演戲和真實反應永遠都不可能一模一樣,既然沈福裡的性格如此,逼他也沒用,倒不如利用他給鄧允禮穿穿小鞋。
“隻是希望到時鄧允禮倒了,帆哥和孟兒能在陛下麵前為我爹求求情。”
這是,大義滅親啊……
連清和閆帆相視一笑,沒有拒絕的道理。
“那就有勞沈哥了。”
都是說乾就乾的性格,沈庭並沒有在房間裡過多停留,問清楚了他該知道的便跳窗而去。
而沈庭離開後,閆帆正要抬手示意他的人跟著沈庭以防他去找鄧允禮,連清卻在這時按住了閆帆的手,對著他搖了搖頭。
“相信願意主動暴露自己的多年好友吧,帆哥,你需要朋友。”
閆帆的手臂一僵,扯出了一個不太好看的笑容,“你不就是我的朋友嗎,我又不貪心,一個就夠了。”

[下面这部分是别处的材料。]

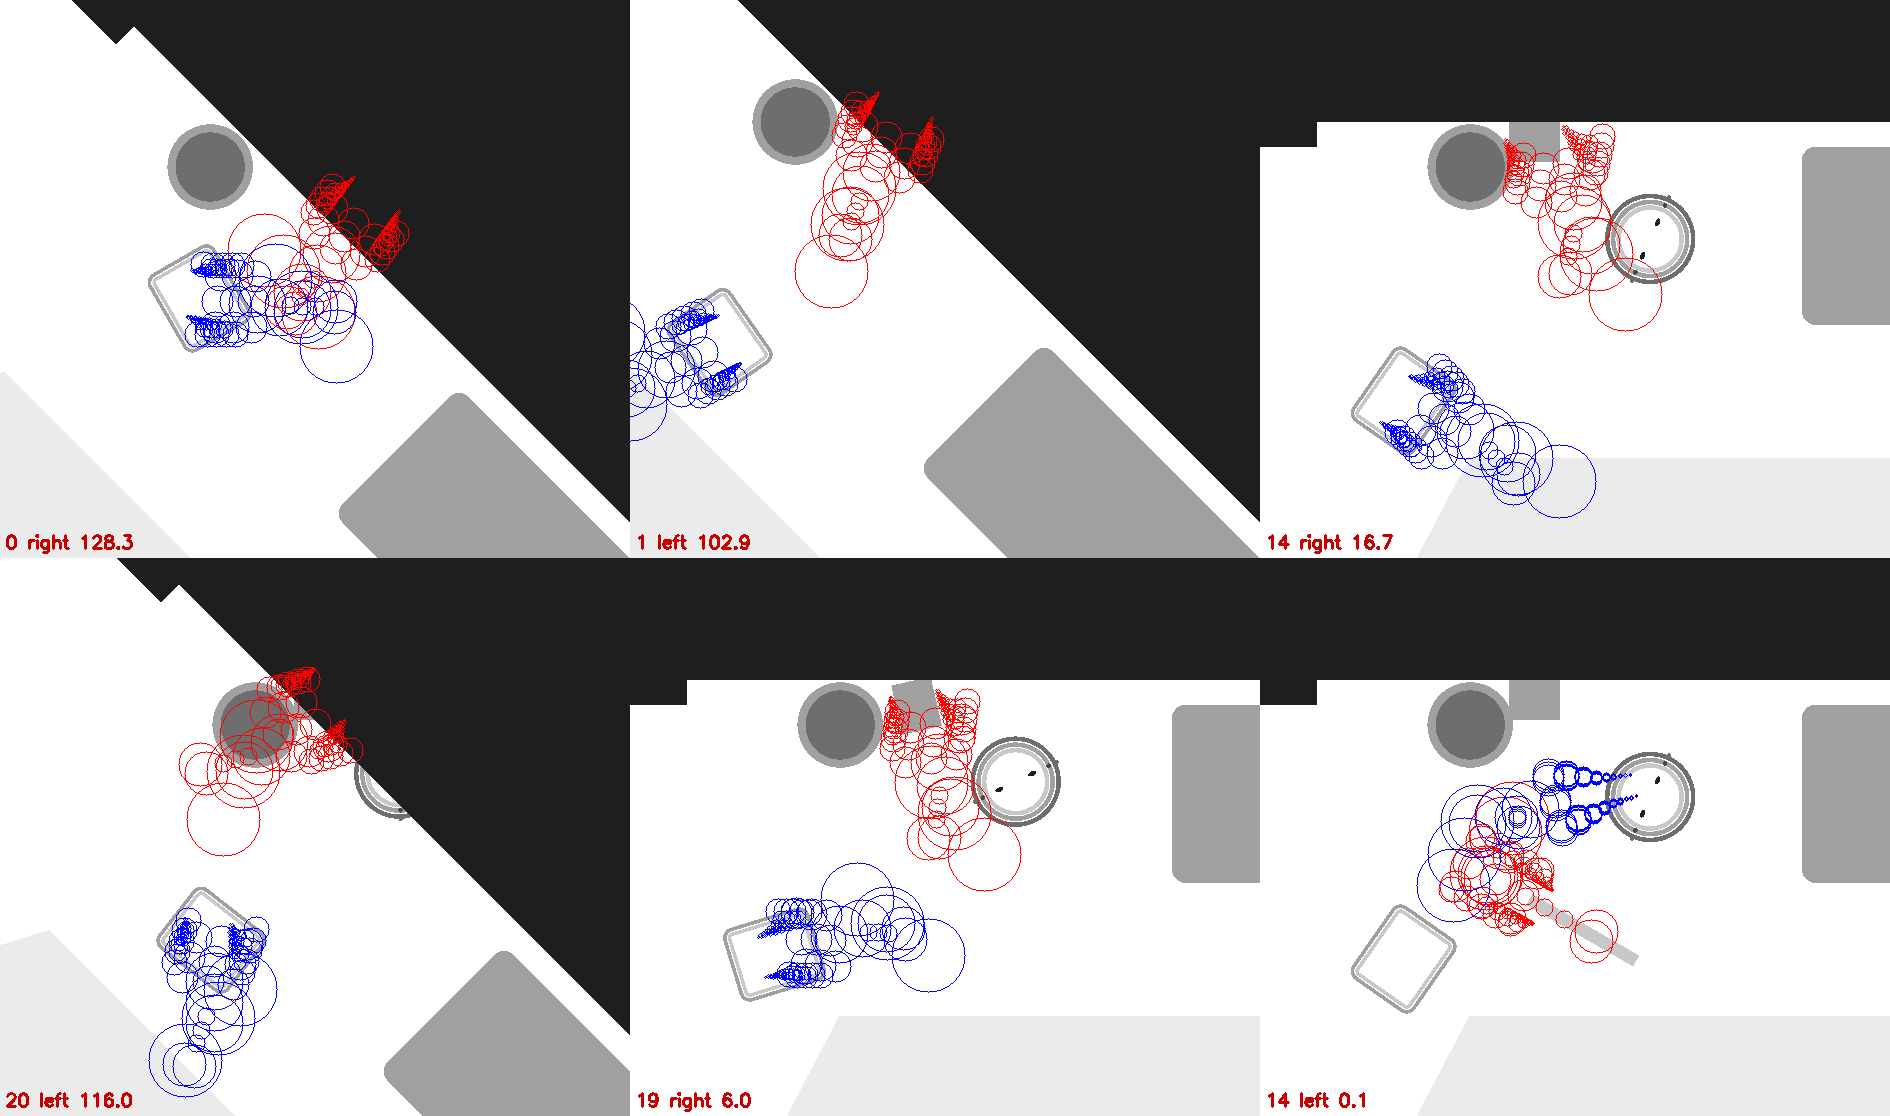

“貪心的人才會覺得一個就夠了。”連清不為所動,又拿起了卷宗繼續翻看,她不是沒察覺到閆帆對她的特殊,這對原主來說不是好事,“況且這個案子以後我打算早日和絮絮成親,以後就沒那麼多時間陪著兄弟了,沈哥挺好的,不是非要同類人才能交朋友,互補是個不錯的選擇。”
乾笑兩聲,閆帆沒再接話。
他其實想說就算你和那姑娘成婚了也沒影響,但想到這不過就是孟程錦隨口找的一句托詞也就沒了反駁他的**。
隻是關於沈庭,他想他說的是對的,他也陪著自己十幾年了,說著無所謂,但要真離開了,還是會不習慣的吧。
沈庭沒有聽到連清和閆帆的對話,隻是在他多次確定真的沒人跟著自己之後,他卻在半路上生生止住了自己的腳步。
閆帆和孟程錦真的……相信他嗎?
意識到這個問題時,平日吊兒郎當不可一世的混球公子哥兒沈庭突然紅了眼。
他這算不算守得雲開見月明?
荒唐的形容倒把自己給都笑了,站在十字路口,眼看著通往鄧允禮府邸和樂坊兩個不同方向的路,在沒有人跟蹤的情況下,沈庭在那個十字路口站了好久,總算做出了選擇。
而這邊,連清和閆帆一時無話之後,兩人開始各自著手於各自的事情,閆帆繼續整理包裹,而連清則繼續看著卷宗。
雖說先前那個卷宗被鄧允禮動過手腳,但其實裡麵的改動並不多,隻是其中有一個關鍵信息讓連清十分在意。
“鄧允禮的假卷宗裡朱陽和梅真的關係一直不錯,但這份真卷宗裡,朱陽在梅真出事不久前曾和梅真大吵過一架,然後朱陽就離開了京城,去了邊關。”
按理說朋友之間吵架是正常,沒必要特意將這段過往抹去,這多此一舉的動作反而引起了連清的懷疑。
邊關出了點狀況,本來打算這一次多在京城待久一點的朱陽也隻能收拾東西趕過去,隻是他這還沒挎著包袱離府,一打開門,一左一右兩張燦爛的笑臉差點沒將他給晃瞎。
朱陽承認,他不是很願意見到這兩個年輕人,所以他的態度並不算多和善,“這是沒線索了又找到本將軍這兒來了?”